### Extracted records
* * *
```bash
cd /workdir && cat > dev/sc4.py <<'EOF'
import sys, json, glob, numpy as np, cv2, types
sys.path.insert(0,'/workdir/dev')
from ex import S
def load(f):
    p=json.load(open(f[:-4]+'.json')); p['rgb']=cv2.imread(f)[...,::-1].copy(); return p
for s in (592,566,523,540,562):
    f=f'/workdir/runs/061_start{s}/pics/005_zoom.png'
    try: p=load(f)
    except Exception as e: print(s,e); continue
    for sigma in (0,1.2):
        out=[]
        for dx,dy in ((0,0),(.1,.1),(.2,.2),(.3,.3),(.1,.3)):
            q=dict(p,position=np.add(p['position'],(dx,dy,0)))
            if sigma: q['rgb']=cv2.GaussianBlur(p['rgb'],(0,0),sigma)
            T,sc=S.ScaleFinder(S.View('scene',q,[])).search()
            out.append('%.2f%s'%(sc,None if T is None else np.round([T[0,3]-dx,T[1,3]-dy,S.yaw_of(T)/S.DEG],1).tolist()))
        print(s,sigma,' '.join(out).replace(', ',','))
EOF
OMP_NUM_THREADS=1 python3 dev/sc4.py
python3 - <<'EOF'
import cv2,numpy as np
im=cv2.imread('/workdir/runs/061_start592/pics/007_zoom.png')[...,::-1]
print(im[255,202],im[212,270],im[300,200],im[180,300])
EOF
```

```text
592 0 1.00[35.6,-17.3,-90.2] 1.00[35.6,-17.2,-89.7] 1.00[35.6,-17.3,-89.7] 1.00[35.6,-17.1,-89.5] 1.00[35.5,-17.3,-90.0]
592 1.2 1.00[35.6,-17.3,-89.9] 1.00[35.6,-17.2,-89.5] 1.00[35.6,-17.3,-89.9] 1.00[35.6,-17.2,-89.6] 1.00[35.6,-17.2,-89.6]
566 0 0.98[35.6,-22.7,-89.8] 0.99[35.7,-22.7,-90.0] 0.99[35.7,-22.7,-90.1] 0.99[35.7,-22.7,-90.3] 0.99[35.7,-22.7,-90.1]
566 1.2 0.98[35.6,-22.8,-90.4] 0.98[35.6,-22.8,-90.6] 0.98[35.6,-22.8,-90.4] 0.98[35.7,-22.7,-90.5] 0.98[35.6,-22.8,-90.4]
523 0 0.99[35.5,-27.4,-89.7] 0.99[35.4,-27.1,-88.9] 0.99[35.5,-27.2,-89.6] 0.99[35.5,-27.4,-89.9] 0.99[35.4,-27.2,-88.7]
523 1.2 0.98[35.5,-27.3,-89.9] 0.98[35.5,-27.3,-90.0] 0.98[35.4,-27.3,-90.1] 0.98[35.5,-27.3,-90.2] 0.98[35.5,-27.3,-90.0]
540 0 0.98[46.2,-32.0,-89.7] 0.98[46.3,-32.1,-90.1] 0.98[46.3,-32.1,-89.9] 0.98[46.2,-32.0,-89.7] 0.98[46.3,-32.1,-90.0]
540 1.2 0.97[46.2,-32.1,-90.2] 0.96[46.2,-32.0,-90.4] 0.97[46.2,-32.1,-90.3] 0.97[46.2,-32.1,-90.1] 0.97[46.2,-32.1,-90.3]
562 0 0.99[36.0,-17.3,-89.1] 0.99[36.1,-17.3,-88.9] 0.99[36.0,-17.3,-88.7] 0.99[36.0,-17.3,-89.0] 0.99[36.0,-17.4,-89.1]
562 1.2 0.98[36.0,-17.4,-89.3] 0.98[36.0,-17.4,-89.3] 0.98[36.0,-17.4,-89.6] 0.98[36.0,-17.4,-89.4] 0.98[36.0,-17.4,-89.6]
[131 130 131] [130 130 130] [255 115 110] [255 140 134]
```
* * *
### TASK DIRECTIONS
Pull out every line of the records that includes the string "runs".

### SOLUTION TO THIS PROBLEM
    f=f'/workdir/runs/061_start{s}/pics/005_zoom.png'
im=cv2.imread('/workdir/runs/061_start592/pics/007_zoom.png')[...,::-1]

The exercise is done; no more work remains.